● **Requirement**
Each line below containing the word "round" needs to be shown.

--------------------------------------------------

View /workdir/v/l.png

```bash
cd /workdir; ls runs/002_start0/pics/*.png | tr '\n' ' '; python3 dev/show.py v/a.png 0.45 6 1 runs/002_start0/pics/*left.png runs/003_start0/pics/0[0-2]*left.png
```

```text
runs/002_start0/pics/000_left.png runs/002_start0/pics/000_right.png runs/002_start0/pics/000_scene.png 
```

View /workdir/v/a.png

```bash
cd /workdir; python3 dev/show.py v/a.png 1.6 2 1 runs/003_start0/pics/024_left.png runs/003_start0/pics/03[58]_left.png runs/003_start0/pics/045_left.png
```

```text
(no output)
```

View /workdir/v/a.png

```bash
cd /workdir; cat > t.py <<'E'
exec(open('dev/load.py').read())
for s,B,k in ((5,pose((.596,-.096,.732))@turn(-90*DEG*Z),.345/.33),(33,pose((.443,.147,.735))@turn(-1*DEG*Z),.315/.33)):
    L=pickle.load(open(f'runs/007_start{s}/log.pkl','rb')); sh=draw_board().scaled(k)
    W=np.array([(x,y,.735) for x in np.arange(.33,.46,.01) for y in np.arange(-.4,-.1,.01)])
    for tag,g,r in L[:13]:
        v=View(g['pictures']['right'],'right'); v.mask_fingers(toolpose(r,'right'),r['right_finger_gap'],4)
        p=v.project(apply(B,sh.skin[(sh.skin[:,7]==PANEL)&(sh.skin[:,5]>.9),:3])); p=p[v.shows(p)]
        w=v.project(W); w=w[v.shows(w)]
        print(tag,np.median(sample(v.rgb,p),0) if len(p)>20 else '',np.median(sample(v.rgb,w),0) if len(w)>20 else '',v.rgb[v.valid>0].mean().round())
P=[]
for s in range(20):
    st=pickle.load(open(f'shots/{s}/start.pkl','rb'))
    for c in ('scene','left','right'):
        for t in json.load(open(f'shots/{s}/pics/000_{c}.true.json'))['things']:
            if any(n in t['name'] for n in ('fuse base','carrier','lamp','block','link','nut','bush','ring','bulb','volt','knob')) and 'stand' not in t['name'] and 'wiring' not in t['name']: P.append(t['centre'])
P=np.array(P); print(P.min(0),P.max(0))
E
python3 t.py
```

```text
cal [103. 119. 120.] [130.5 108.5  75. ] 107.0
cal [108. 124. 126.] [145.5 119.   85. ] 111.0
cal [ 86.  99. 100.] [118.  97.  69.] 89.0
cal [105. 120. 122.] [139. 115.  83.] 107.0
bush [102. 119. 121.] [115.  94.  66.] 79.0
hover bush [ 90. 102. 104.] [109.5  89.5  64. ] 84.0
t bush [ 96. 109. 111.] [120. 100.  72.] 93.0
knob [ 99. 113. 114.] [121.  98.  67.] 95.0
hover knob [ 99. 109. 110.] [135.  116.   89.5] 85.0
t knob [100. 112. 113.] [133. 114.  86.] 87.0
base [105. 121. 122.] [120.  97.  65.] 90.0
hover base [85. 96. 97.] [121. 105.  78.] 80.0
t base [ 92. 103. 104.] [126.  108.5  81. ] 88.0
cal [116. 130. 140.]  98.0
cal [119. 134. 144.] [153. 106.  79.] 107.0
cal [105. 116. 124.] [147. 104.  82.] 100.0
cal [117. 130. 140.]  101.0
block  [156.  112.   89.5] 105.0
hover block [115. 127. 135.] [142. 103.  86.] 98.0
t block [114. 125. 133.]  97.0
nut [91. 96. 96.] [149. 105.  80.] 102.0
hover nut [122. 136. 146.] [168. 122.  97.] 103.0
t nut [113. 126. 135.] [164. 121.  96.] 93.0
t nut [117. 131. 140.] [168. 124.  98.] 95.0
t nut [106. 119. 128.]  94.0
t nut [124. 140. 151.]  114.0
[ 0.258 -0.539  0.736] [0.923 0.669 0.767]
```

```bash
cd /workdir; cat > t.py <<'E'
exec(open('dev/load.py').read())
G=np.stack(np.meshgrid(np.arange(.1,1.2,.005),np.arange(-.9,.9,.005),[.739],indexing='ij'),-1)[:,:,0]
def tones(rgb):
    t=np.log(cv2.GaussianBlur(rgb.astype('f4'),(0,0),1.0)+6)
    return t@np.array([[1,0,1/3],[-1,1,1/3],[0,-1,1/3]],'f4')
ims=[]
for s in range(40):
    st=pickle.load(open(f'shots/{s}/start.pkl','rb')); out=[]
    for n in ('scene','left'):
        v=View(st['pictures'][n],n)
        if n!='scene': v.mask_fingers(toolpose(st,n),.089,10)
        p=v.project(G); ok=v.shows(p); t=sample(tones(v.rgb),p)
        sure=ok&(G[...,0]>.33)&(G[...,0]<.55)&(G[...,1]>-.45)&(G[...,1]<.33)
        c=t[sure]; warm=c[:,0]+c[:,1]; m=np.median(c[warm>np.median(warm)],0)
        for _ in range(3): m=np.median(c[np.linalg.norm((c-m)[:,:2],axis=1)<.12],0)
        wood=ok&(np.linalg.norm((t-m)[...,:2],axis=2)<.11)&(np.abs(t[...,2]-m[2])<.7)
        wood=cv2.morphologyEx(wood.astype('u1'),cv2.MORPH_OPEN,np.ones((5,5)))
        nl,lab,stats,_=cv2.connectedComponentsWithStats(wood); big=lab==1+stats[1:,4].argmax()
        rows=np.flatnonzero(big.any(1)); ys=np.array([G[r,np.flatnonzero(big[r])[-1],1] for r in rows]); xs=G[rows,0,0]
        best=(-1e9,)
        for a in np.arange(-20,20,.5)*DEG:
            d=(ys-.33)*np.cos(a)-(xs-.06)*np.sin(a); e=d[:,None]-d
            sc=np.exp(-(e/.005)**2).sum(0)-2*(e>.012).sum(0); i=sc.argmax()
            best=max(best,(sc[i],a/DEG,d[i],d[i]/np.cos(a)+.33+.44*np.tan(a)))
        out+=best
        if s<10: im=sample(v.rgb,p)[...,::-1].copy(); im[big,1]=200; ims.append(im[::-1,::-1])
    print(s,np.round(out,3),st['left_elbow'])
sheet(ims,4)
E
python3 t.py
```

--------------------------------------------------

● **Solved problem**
        print(tag,np.median(sample(v.rgb,p),0) if len(p)>20 else '',np.median(sample(v.rgb,w),0) if len(w)>20 else '',v.rgb[v.valid>0].mean().round())
    print(s,np.round(out,3),st['left_elbow'])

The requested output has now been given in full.